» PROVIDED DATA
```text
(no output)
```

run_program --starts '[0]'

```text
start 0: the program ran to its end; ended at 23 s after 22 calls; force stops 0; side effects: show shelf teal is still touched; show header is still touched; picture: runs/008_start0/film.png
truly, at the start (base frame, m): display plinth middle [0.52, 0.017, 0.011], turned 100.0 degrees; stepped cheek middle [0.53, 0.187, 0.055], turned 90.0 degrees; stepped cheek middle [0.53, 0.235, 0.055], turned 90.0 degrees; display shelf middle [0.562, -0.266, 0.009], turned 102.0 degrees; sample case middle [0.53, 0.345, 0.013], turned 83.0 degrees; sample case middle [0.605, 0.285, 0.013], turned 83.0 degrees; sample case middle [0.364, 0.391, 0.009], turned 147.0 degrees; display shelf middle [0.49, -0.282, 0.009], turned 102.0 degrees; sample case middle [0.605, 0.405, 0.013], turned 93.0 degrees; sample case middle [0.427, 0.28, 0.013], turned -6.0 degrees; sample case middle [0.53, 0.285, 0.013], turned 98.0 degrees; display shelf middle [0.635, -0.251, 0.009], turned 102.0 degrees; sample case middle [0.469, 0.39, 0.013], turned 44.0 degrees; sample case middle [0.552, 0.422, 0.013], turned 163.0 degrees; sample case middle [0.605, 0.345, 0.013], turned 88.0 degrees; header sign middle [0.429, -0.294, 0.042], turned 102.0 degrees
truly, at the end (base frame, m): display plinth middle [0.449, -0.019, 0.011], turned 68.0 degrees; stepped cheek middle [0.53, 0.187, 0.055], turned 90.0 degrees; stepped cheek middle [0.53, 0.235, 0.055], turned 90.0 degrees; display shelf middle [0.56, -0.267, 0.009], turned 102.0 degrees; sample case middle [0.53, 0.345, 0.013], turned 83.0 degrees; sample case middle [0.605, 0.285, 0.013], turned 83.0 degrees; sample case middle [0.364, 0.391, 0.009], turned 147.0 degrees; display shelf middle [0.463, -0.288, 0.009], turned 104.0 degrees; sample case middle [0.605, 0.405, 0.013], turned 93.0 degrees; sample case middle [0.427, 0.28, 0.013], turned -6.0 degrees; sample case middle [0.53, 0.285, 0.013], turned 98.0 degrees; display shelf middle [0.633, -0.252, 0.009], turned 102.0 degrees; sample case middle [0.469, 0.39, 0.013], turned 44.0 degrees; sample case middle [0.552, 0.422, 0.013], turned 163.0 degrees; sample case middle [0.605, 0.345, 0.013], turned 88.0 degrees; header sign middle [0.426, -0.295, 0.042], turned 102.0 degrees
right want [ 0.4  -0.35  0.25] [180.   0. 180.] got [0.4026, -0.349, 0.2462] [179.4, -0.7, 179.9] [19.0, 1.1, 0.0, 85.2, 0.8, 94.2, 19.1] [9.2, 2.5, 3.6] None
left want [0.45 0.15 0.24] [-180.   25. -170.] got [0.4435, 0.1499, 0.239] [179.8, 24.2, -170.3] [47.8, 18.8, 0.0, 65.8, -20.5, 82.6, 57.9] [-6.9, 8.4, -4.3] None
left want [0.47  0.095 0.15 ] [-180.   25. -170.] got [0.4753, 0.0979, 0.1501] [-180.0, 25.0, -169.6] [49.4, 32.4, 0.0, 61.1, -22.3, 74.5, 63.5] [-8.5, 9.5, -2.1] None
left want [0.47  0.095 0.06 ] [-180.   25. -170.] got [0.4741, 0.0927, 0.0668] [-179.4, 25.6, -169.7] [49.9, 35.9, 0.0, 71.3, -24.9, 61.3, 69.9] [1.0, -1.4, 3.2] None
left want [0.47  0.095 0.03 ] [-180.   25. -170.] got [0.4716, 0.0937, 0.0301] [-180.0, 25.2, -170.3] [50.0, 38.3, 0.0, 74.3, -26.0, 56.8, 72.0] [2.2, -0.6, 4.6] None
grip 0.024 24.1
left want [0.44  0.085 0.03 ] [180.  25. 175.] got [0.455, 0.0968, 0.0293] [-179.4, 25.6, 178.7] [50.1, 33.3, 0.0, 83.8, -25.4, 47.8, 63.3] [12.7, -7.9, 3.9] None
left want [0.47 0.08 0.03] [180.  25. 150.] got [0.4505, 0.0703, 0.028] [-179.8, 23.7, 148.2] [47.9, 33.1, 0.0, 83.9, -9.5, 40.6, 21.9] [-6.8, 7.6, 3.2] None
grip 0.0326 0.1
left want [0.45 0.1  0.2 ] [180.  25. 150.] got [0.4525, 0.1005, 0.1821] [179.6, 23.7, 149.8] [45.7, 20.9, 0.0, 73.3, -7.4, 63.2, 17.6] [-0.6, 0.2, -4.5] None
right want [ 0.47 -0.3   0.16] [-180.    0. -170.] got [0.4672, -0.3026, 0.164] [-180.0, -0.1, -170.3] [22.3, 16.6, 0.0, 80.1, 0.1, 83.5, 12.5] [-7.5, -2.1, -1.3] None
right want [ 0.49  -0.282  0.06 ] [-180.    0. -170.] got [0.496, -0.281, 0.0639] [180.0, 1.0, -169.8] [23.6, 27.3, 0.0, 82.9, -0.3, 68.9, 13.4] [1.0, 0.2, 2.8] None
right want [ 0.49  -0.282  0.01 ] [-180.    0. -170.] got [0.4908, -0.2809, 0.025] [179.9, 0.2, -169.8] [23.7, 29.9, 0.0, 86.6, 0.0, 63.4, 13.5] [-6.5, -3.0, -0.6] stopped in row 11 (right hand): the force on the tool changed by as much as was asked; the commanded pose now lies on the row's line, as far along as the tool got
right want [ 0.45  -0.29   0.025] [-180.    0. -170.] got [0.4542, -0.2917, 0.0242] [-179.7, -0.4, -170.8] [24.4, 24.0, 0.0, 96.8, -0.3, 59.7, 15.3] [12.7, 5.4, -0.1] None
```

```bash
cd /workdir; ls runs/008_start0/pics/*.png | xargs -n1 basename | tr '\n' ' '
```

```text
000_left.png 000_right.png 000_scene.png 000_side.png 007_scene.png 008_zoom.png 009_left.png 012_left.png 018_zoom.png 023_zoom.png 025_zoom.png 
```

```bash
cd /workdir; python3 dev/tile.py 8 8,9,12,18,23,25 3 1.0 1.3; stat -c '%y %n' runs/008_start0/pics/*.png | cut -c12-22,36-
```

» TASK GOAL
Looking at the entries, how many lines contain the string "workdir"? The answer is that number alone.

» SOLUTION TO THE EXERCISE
2